With record high inflation and rising interest rates, fears of a recession continue to plague the U.S. economy. Recessions cause economic distress for businesses and consumers alike, but they can also threaten your credit scores.
You don’t have to wait for an official recession to occur before you start working to protect your credit. Take the steps now to help prepare for a recession.
How Does a Recession Negatively Affect My Credit Score?
Your credit score won’t automatically drop if a recession occurs. But recessions can create many situations that can affect your finances and, by extension, your credit scores.
Because recessions typically cause consumers to spend less, businesses tend to respond by shedding jobs and laying off workers. If you’re a business owner with decreased income or a laid-off employee, you can have trouble paying your bills on time or effectively managing your debt. This can have a direct impact on your credit.
If you can’t pay your bills on time, late payments can land on your credit report and negatively impact your credit score after 30 days past due. The longer you go without paying, the greater the damage can be to your credit score. Delinquent accounts and accounts in collections can remain on your credit report for up to seven years.
In addition, you may rely on credit cards for loans to get you through lean financial times during a recession. However, if you take on too much debt and it becomes unmanageable, your credit scores can suffer. And racking up a high credit utilization ratio on your credit cards can lower your score as well.

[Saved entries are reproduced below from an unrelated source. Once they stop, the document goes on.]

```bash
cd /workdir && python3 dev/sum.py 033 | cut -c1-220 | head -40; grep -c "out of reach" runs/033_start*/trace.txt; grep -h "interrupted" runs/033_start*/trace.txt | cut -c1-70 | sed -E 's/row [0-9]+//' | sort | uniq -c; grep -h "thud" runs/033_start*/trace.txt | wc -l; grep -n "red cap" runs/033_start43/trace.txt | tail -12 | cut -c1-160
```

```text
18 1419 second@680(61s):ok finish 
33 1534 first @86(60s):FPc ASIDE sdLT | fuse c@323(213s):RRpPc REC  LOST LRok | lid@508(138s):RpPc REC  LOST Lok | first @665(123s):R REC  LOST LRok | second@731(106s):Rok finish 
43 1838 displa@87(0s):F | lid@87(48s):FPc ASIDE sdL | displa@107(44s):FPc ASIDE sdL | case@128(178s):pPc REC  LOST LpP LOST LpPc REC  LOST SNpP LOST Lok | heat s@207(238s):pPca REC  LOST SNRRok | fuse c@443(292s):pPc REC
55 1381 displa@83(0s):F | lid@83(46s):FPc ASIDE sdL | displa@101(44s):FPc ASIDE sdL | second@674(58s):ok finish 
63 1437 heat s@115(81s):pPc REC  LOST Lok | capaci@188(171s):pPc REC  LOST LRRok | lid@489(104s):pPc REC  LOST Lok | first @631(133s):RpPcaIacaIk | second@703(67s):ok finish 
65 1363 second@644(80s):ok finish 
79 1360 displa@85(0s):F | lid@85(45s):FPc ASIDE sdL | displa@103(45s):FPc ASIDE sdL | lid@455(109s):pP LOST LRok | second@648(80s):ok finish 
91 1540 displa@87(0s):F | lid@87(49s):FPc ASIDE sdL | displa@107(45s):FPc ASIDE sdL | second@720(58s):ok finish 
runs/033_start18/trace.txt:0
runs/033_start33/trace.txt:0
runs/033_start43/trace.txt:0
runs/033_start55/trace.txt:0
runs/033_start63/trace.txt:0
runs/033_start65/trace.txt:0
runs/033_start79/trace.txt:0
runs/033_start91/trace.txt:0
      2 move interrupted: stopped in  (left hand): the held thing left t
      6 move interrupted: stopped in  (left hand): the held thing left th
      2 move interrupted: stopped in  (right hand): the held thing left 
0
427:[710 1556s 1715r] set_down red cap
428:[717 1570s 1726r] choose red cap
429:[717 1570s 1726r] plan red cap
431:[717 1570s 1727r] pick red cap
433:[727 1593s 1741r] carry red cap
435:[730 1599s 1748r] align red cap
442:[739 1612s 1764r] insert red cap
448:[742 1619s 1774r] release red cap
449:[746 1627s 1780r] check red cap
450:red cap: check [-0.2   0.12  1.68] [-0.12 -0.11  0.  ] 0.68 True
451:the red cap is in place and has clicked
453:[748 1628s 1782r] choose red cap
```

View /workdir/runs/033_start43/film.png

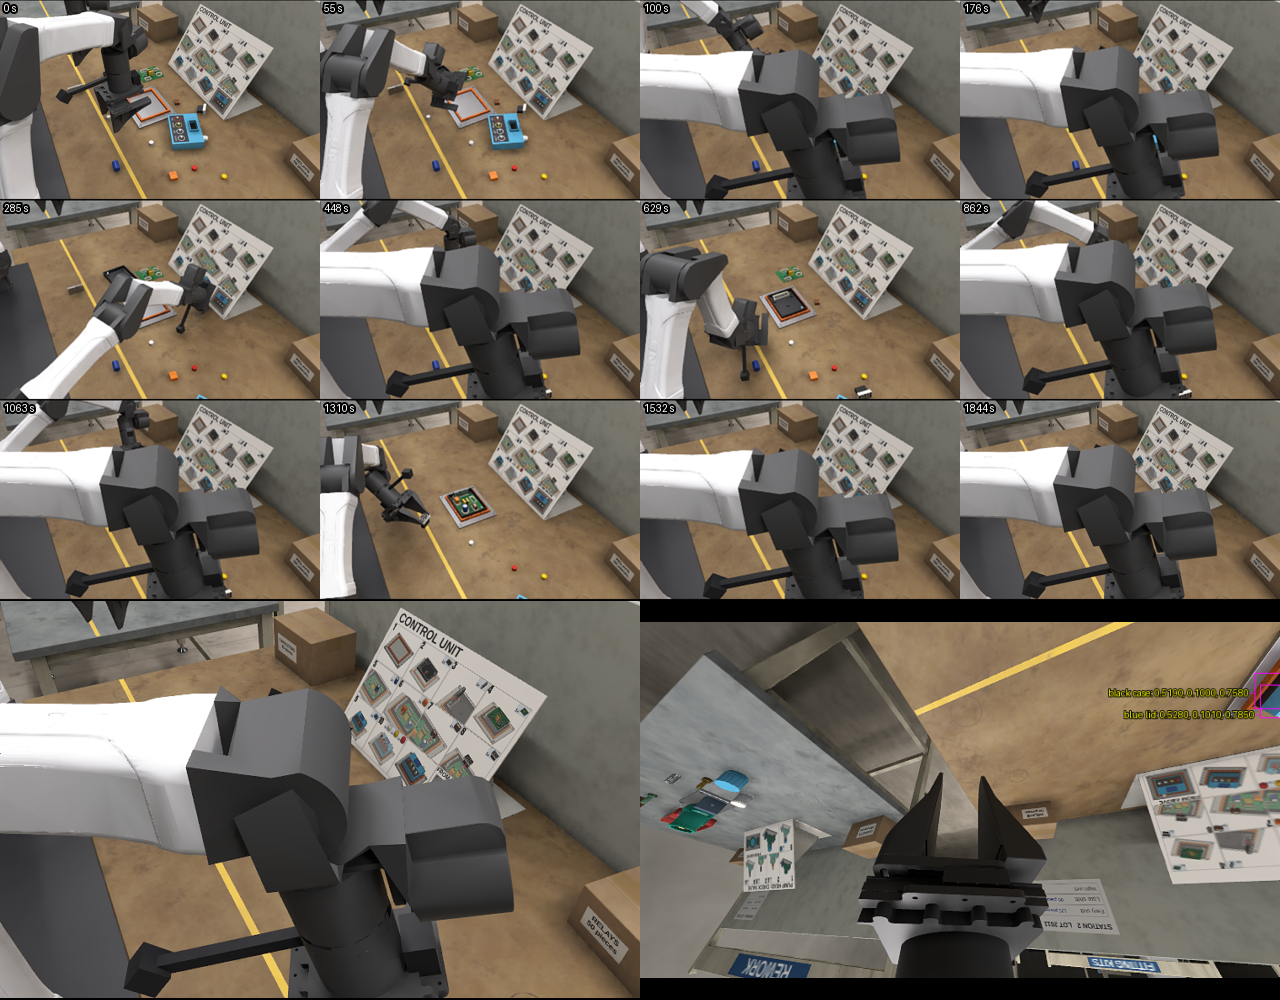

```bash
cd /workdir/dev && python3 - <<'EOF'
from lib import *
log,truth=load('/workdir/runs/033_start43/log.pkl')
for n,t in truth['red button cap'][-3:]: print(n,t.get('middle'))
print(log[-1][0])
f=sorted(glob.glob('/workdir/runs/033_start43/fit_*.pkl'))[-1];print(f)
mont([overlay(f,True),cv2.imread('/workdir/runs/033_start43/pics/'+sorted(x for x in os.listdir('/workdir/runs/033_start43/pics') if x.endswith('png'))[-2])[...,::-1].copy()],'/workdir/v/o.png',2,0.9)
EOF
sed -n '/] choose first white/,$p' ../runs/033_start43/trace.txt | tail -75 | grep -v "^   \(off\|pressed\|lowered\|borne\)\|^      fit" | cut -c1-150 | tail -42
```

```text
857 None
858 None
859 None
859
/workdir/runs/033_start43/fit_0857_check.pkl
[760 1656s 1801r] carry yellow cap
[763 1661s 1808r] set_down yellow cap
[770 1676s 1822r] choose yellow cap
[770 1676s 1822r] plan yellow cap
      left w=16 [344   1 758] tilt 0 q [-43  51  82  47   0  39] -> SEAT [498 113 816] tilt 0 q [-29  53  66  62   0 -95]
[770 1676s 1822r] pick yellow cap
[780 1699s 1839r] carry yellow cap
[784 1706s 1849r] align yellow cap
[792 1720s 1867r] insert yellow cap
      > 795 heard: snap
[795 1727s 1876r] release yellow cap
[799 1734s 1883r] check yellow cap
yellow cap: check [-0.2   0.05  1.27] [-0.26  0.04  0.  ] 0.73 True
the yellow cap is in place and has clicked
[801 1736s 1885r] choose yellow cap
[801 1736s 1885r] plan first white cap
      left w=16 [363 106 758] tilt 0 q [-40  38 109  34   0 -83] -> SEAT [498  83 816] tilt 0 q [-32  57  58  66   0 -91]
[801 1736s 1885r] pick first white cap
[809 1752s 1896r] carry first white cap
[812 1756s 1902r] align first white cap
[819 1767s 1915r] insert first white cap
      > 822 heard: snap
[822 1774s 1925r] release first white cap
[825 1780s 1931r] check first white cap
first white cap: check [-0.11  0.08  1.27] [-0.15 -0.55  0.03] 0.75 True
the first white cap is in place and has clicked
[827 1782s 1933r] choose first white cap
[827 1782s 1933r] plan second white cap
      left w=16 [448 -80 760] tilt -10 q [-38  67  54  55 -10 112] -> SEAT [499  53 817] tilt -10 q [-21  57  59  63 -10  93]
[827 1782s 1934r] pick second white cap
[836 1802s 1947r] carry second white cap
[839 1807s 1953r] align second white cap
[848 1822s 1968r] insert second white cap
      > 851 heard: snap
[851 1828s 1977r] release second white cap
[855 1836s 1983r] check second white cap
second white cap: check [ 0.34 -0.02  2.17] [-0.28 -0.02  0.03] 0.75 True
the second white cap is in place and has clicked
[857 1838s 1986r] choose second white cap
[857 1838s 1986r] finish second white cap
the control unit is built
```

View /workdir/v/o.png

How to Prepare Your Credit for a Recession
1. Pay Your Bills on Time
Keeping up with your bills is the most important thing you can do for your credit, as payment history is the biggest contributing factor to your credit score. If you pay all your bills on time, you continue to build a positive payment history.
But a single late payment can have a significant impact on your credit. So, if you’re behind on any payments, make a point to get yourself current now. The longer you let your bills go unpaid, the more damage they can do to your credit.
If you have trouble remembering to pay your bills, implement a system to keep track of your payments. Consider setting up calendar reminders for due dates or automatic bill payments from your account.
2. Create a Budget
If you don’t already have a budget, making one can help you stay organized and put your money toward the most critical priorities. You can sign up for a budgeting app or use an Excel spreadsheet to get started. Then, plug in your monthly income and expenses to gain insight into your cash flow.
Even if you’re in good financial shape now, having a budget can prove valuable if something changes due to a recession. It can be easier to make spending adjustments and reallocate funds on the fly if you already have a budget.
3. Pay Off Debt
Eliminating debt now can help when a recession hits. You might reduce your monthly bills, free up money in your budget for other things or increase your borrowing power should you find yourself in financial hot water. This can help you continue to pay your bills on time and avoid taking on too much debt.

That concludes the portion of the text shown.